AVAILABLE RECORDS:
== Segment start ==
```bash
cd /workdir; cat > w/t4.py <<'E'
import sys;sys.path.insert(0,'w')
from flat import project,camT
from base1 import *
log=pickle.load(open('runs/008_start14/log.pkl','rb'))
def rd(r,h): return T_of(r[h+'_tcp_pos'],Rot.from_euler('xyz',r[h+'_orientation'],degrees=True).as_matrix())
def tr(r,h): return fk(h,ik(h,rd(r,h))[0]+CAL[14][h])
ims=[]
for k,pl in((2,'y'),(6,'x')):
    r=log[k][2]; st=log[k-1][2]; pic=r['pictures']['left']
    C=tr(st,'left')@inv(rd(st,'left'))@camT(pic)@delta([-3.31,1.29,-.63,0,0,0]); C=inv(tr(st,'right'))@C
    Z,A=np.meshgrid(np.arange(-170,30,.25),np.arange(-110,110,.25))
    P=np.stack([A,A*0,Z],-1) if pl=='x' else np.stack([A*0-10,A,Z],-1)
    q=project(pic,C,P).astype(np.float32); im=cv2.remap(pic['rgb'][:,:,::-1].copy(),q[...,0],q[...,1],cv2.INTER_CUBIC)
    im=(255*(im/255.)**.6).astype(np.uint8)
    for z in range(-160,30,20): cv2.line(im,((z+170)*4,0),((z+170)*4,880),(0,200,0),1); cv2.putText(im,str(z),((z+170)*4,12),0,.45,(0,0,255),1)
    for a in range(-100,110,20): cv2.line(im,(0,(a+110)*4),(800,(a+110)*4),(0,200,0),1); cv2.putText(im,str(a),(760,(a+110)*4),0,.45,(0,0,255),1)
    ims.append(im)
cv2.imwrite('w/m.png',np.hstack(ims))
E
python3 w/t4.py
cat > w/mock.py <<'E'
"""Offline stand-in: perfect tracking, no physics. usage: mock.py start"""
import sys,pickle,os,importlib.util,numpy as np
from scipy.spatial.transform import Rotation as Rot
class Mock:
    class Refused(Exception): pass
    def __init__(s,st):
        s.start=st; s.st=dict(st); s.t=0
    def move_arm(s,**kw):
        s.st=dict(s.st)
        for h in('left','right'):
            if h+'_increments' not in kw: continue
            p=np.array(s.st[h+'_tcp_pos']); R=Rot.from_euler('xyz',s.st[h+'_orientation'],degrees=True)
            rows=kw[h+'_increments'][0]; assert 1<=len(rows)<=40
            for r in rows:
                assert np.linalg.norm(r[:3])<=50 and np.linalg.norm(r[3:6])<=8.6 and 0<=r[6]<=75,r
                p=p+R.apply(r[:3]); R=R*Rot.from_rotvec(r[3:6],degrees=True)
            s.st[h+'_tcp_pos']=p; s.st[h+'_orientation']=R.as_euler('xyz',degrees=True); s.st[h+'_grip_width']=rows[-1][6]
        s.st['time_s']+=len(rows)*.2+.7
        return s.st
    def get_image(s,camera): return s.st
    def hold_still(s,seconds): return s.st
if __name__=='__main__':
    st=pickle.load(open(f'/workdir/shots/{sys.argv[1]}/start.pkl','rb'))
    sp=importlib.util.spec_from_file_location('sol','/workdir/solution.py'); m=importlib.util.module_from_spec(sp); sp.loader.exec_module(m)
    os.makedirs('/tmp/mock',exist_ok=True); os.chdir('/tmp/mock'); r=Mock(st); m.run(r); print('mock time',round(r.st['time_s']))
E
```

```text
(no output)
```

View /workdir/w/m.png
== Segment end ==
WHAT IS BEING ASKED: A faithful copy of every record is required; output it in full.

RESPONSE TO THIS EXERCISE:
```bash
cd /workdir; cat > w/t4.py <<'E'
import sys;sys.path.insert(0,'w')
from flat import project,camT
from base1 import *
log=pickle.load(open('runs/008_start14/log.pkl','rb'))
def rd(r,h): return T_of(r[h+'_tcp_pos'],Rot.from_euler('xyz',r[h+'_orientation'],degrees=True).as_matrix())
def tr(r,h): return fk(h,ik(h,rd(r,h))[0]+CAL[14][h])
ims=[]
for k,pl in((2,'y'),(6,'x')):
    r=log[k][2]; st=log[k-1][2]; pic=r['pictures']['left']
    C=tr(st,'left')@inv(rd(st,'left'))@camT(pic)@delta([-3.31,1.29,-.63,0,0,0]); C=inv(tr(st,'right'))@C
    Z,A=np.meshgrid(np.arange(-170,30,.25),np.arange(-110,110,.25))
    P=np.stack([A,A*0,Z],-1) if pl=='x' else np.stack([A*0-10,A,Z],-1)
    q=project(pic,C,P).astype(np.float32); im=cv2.remap(pic['rgb'][:,:,::-1].copy(),q[...,0],q[...,1],cv2.INTER_CUBIC)
    im=(255*(im/255.)**.6).astype(np.uint8)
    for z in range(-160,30,20): cv2.line(im,((z+170)*4,0),((z+170)*4,880),(0,200,0),1); cv2.putText(im,str(z),((z+170)*4,12),0,.45,(0,0,255),1)
    for a in range(-100,110,20): cv2.line(im,(0,(a+110)*4),(800,(a+110)*4),(0,200,0),1); cv2.putText(im,str(a),(760,(a+110)*4),0,.45,(0,0,255),1)
    ims.append(im)
cv2.imwrite('w/m.png',np.hstack(ims))
E
python3 w/t4.py
cat > w/mock.py <<'E'
"""Offline stand-in: perfect tracking, no physics. usage: mock.py start"""
import sys,pickle,os,importlib.util,numpy as np
from scipy.spatial.transform import Rotation as Rot
class Mock:
    class Refused(Exception): pass
    def __init__(s,st):
        s.start=st; s.st=dict(st); s.t=0
    def move_arm(s,**kw):
        s.st=dict(s.st)
        for h in('left','right'):
            if h+'_increments' not in kw: continue
            p=np.array(s.st[h+'_tcp_pos']); R=Rot.from_euler('xyz',s.st[h+'_orientation'],degrees=True)
            rows=kw[h+'_increments'][0]; assert 1<=len(rows)<=40
            for r in rows:
                assert np.linalg.norm(r[:3])<=50 and np.linalg.norm(r[3:6])<=8.6 and 0<=r[6]<=75,r
                p=p+R.apply(r[:3]); R=R*Rot.from_rotvec(r[3:6],degrees=True)
            s.st[h+'_tcp_pos']=p; s.st[h+'_orientation']=R.as_euler('xyz',degrees=True); s.st[h+'_grip_width']=rows[-1][6]
        s.st['time_s']+=len(rows)*.2+.7
        return s.st
    def get_image(s,camera): return s.st
    def hold_still(s,seconds): return s.st
if __name__=='__main__':
    st=pickle.load(open(f'/workdir/shots/{sys.argv[1]}/start.pkl','rb'))
    sp=importlib.util.spec_from_file_location('sol','/workdir/solution.py'); m=importlib.util.module_from_spec(sp); sp.loader.exec_module(m)
    os.makedirs('/tmp/mock',exist_ok=True); os.chdir('/tmp/mock'); r=Mock(st); m.run(r); print('mock time',round(r.st['time_s']))
E
```

```text
(no output)
```

View /workdir/w/m.png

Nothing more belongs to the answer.